After Vivian turned the corner a couple of nights ago, my fear increased. By day two of the “turn” she was completely unconscious, jerking and twitching, and moaning steadily with every breath. She could not open her eyes when her brother came from Des Moines to see her. She could not grasp back when someone held her hand. All we could do was be there with her, talk to her, and provide the newly ordered “comfort meds” to reduce her pain and terminal agitations.

I went to bed last night and had to turn off the monitor because I couldn’t handle the deep moan that wouldn’t be soothed. My biggest concern, my biggest fear, shifted from finding her dead in the morning, to finding her still alive. It was difficult to shake this new fear, this new guilt, when I woke up wide awake at seven in the morning. Multiple scenarios passed through my mind, and I dreaded going downstairs to check on her. Yet, amidst that dread, I knew that if she were still with us, I wanted to change the music we played for her. Yesterday she listened to a Bach playlist on Spotify, but today, with Christmas coming, even though she may not be aware of the season, I felt that music from The Nutcracker would be appropriate.

Scott and I went downstairs together, noticing the lack of moaning, grabbed each other’s hands and proceeded to pull back the curtains to her make-shift bedroom. A mixture of dread and relief formed as we heard her lightly snoring, breathing, still with us. Scott gave her the prescribed comfort meds while I searched for a Nutcracker playlist for her to listen to while she lay there, then attended to other aspects of my morning routine: dogs, coffee, breakfast. Our Visiting Angel, Teiyana, arrived as scheduled at 10:00 a.m., washed her hands, and continued to read to Vivian as she’d done for the past two days. Music from The Nutcracker still played softly in the background.
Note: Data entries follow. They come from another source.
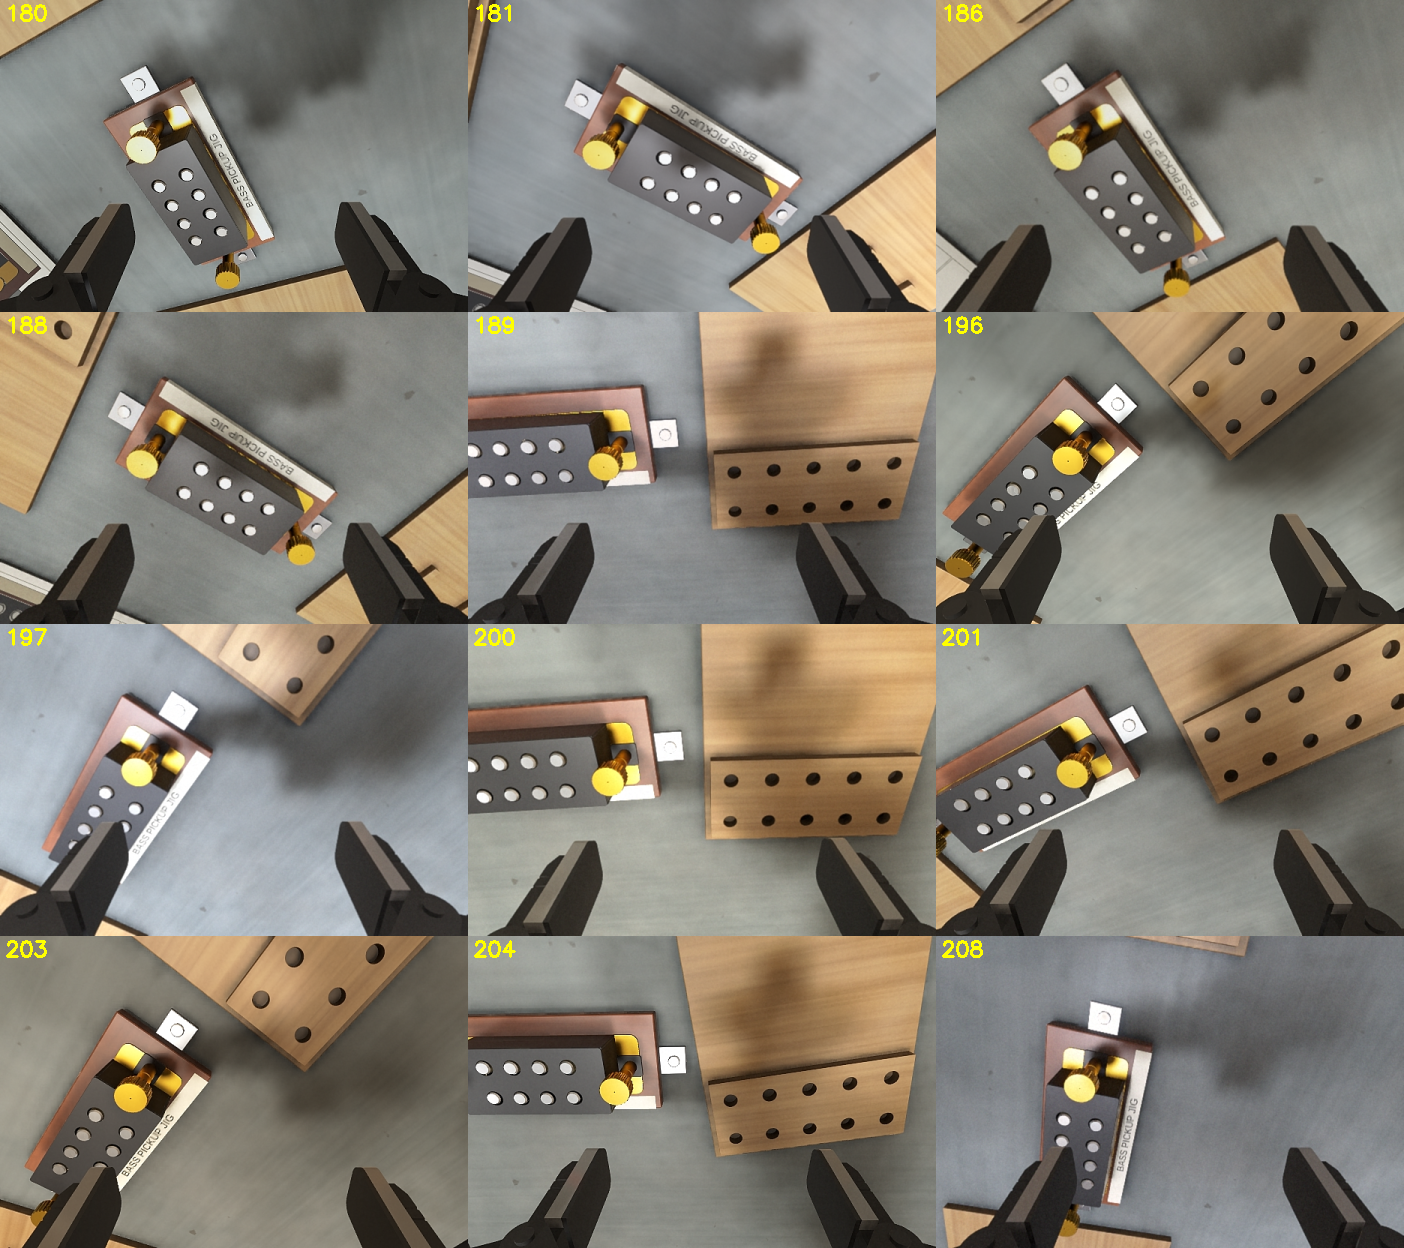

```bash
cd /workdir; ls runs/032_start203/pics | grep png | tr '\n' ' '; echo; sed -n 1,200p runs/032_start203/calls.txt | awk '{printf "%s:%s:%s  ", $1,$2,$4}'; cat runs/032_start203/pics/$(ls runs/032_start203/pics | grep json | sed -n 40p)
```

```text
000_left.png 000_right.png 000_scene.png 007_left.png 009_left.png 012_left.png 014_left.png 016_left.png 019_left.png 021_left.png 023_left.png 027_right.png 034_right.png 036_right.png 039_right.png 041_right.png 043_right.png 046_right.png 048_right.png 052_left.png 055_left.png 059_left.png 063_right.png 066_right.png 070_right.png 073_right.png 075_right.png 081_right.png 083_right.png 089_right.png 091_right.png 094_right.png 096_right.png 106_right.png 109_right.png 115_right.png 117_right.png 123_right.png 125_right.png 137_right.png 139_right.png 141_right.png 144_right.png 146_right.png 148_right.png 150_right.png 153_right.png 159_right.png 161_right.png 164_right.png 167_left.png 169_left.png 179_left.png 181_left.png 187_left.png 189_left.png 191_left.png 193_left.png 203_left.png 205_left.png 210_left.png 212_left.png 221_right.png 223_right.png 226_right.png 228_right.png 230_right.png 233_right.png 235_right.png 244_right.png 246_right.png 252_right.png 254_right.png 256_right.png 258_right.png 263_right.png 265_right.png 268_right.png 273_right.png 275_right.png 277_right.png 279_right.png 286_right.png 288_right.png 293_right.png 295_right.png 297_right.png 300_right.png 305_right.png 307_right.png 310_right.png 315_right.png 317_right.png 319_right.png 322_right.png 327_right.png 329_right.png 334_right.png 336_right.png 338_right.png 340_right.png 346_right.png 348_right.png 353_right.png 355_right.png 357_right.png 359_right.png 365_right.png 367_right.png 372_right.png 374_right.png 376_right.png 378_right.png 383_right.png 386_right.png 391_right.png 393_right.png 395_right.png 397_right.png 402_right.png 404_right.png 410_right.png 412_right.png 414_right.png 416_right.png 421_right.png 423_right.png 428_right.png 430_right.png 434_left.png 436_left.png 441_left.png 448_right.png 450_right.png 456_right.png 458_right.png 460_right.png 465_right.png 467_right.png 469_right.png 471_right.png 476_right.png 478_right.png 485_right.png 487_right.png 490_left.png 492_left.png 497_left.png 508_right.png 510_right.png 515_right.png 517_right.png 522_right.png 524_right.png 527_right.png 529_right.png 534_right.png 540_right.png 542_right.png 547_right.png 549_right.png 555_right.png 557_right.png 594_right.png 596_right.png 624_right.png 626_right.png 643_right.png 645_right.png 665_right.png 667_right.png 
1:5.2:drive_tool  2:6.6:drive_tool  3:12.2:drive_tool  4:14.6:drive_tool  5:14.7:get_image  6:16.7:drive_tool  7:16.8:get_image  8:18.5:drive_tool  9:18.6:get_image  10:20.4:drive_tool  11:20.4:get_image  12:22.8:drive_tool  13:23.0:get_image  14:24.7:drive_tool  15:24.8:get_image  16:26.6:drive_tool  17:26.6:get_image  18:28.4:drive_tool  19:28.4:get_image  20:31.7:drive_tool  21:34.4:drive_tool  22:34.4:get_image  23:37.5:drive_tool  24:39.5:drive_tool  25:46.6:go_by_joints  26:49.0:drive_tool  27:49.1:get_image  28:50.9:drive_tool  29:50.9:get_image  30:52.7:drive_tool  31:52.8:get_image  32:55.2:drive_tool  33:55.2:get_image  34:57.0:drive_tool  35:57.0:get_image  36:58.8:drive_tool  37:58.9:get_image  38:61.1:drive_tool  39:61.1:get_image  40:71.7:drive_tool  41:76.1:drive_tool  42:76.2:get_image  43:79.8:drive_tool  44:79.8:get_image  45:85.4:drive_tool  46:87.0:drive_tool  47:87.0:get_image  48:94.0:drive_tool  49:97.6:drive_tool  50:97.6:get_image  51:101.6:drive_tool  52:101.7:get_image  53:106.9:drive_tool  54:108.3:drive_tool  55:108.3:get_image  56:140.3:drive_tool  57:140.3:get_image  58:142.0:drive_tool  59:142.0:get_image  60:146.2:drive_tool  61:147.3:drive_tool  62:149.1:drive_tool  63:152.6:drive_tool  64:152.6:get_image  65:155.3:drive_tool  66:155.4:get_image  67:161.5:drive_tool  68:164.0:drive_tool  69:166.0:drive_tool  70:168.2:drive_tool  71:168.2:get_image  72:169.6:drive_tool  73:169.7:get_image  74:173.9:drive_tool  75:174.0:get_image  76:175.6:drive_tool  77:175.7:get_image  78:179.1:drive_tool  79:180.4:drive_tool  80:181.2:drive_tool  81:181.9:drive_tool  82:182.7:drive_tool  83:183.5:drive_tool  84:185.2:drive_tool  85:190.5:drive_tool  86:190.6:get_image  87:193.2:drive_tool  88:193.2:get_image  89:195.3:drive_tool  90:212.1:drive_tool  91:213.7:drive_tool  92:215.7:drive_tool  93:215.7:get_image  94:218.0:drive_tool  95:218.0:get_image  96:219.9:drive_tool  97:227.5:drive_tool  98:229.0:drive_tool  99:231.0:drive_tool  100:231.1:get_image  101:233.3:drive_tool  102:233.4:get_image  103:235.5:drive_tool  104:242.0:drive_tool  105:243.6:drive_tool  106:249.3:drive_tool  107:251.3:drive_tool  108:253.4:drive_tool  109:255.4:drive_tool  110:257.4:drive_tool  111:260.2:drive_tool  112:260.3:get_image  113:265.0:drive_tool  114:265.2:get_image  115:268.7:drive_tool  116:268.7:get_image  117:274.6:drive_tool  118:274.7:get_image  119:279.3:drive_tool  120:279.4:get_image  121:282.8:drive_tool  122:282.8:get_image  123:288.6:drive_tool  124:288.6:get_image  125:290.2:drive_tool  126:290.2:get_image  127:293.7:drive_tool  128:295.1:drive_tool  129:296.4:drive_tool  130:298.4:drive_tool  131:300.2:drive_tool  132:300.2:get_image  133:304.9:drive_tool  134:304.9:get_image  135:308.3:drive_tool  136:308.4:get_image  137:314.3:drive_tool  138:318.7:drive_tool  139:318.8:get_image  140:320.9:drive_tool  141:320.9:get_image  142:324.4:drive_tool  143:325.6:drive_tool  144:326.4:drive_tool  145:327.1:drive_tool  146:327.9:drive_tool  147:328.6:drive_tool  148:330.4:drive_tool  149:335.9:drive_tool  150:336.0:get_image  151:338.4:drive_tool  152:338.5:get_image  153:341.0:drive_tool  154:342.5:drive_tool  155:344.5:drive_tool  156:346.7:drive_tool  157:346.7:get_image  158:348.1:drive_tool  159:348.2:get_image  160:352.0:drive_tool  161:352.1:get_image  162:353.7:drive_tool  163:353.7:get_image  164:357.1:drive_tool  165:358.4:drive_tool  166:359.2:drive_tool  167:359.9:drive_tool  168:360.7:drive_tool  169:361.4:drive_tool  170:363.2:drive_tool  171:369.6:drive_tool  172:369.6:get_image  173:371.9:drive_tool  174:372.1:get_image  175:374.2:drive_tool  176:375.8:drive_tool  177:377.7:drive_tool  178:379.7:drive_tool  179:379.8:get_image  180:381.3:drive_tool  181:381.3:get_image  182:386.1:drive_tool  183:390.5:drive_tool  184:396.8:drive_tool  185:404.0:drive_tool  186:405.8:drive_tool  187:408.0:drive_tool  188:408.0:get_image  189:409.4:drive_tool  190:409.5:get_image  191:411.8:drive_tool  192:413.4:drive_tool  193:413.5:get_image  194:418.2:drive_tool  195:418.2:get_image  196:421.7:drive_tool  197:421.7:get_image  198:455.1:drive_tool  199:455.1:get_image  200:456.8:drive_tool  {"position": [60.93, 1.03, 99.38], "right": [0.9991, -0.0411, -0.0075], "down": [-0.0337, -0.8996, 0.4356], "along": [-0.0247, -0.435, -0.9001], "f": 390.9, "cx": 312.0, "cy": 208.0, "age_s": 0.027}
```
Content that Vivian was resting peacefully while Teiyana read, I began writing this blog post and working on a cover letter for a Fellowship application due on Friday. Over an hour passed and I realized I should give more meds to Vivian to keep her comfortable. Her breathing was still steady and low as she accepted the 1ml each of morphine and lorazepam. Teiyana continued reading, then as noon came, she said her usual Goodbye, see you at six. Shortly after she left, The Nutcracker playlist came to an end.

Perhaps Vivian wanted to hear The Nutcracker one last time before meeting Henry in heaven. Now, I imagine her in his arms, ready to dance through eternity with him. No doubt The Nutcracker is still playing in the background.